The core of accounting profession in every organization is ethics. During the last decades, the ethical behaviour of firms and the potential effects of malfeasance on society have drawn the interest of several researchers across the globe. Recently, business ethics have attracted renewed attention as a result of the numerous corporate scandals like those of Enron, WorldCom, Arthur Anderson, Tyco International, WorldCom, Adelphi, Cadbury, Lever Brothers etc. In Nigeria, issues relating to manipulated contract in public parastatals, alteration of financial archives, embezzlement, deception, bank distress, etc. undoubtedly point toward an abuse of ethical principles in business financial reporting hence making this study an important discuss for researchers and the public.

This renewed attention is as a result of the presence of ethics even in most of these corporate organizations where fraud was perpetuated. This study therefore examined accounting ethics and organization performance in Lagos, Nigeria focusing on the accountants in the “Big 4”. Correlation analysis was used to verify statistically the results of the analysis of data gotten from the respondents. Results were analysed and suggested that accounting ethics is positively related to organization performance, although this relationship is weak. Thus, from the findings of this study, it was therefore concluded that accounting ethics has a positive effect on organization performance and as such should be well advocated for and monitored in Nigeria accounting organizations.

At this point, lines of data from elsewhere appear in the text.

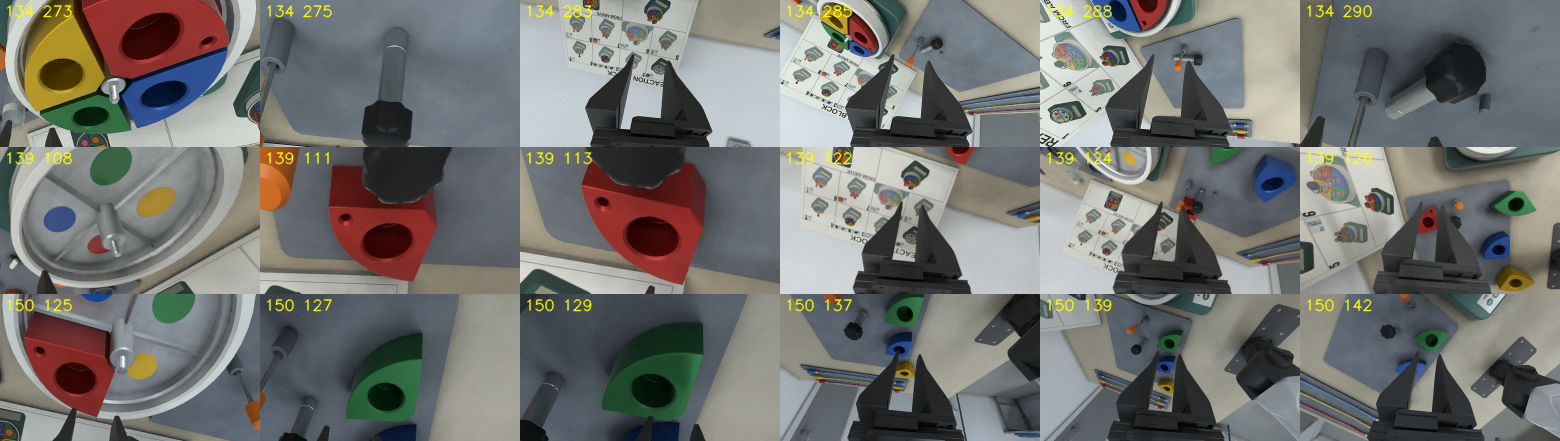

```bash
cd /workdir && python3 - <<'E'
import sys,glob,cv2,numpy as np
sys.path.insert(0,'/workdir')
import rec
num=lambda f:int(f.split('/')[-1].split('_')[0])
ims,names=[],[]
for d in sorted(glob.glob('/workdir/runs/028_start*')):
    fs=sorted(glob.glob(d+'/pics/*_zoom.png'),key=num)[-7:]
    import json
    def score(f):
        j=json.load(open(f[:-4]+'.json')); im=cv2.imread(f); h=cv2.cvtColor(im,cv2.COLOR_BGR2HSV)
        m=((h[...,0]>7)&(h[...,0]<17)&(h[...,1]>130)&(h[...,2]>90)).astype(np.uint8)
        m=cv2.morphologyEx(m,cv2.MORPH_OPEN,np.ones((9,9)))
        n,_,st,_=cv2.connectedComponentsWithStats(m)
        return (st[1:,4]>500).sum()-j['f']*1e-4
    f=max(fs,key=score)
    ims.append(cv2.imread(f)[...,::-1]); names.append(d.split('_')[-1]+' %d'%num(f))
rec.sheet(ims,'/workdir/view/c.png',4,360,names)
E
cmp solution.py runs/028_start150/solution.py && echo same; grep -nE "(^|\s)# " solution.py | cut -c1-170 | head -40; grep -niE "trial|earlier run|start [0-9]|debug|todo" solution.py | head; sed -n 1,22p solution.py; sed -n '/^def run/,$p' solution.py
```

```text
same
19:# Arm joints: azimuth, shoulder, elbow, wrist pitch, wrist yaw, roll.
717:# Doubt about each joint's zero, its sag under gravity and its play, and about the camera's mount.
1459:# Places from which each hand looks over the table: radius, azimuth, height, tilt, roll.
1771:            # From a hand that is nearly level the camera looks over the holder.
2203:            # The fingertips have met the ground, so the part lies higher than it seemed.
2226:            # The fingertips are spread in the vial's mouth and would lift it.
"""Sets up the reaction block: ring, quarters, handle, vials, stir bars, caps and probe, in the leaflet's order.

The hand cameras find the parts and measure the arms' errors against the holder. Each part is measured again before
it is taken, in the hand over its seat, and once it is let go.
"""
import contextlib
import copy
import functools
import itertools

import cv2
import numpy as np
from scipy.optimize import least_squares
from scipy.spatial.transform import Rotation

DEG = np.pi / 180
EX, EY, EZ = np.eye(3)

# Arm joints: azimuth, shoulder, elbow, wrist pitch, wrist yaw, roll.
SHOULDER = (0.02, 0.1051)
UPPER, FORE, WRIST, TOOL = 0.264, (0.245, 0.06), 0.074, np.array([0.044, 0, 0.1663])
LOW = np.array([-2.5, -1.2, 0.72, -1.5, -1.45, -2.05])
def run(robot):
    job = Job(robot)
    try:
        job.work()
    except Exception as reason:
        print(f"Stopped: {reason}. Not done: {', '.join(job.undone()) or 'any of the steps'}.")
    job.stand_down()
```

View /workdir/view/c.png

This study contributes to knowledge as it provided deep insight into a reason why ethics seem not to be promoted in organizations. The study provided insights on the ethics awareness level of accountants and auditors of the biggest accounting firms in the world. The findings of this study have significant policy implications for accounting standard setters in Nigeria, Financial Reporting Council of Nigeria (FRC) and accounting professional bodies in Nigeria such as Institute of Chartered Accountants of Nigeria and Association of National Accountants of Nigeria (ANAN) as it will help them come up with strategies of increasing ethics awareness and adherence in accounting organizations in Nigeria. This study is an improvement on several studies on ethics and organizational performance as several studies have over the years considered mainly the financial performance of organizations with little or no research on the non-financial performance of organizations. This study on the other hand examined the non-financial performance of organizations and examined how ethics affects this non-financial performance.

Recommendations

Based on the findings of this study, the following were recommended:

• Accounting ethics should be well established in Nigerian accounting organizations.

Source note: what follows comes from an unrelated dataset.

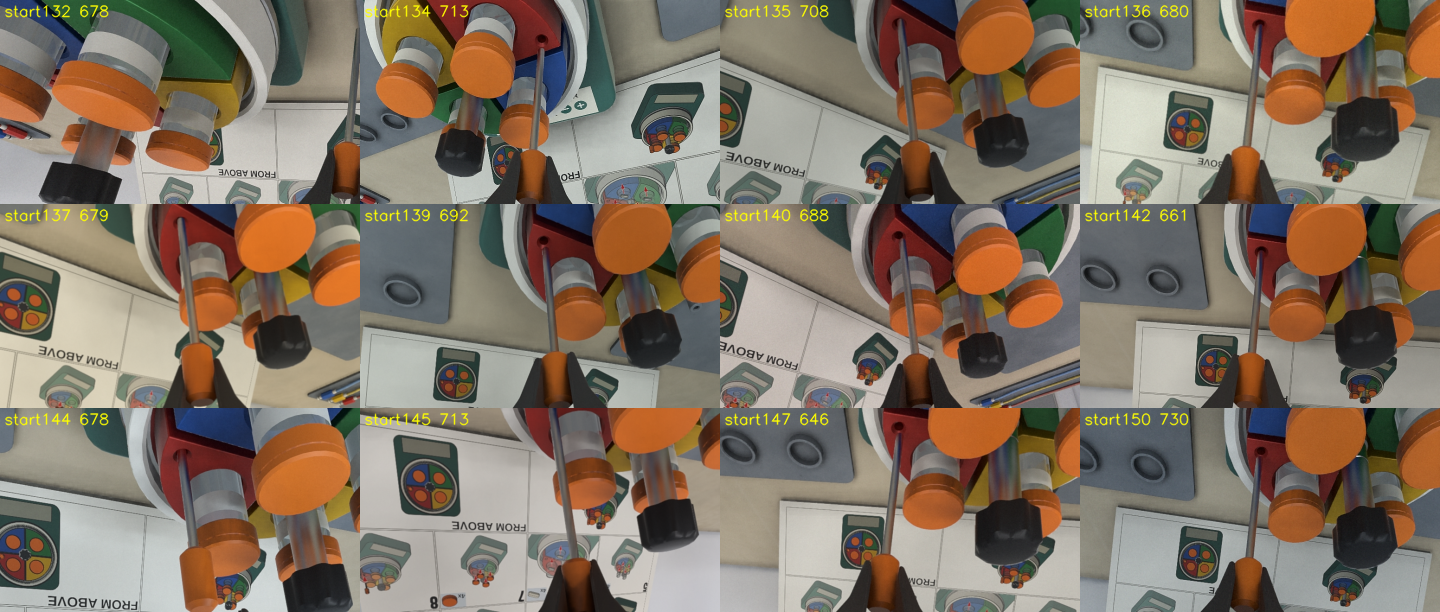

• The motivation of staff should be on the increase as this will ensure effective compliance to ethical standards and codes.

• Organizations should ensure that their structure and cultures are aligned with ethical principles.

• There should be specific procedures to identify and deal with issues of ethical misconduct.

• Management or staffs who breach any code of ethics should be punished.

• Management of organizations should ensure that staffs are fully aware of the code of ethics, and observance of these codes should be enforced.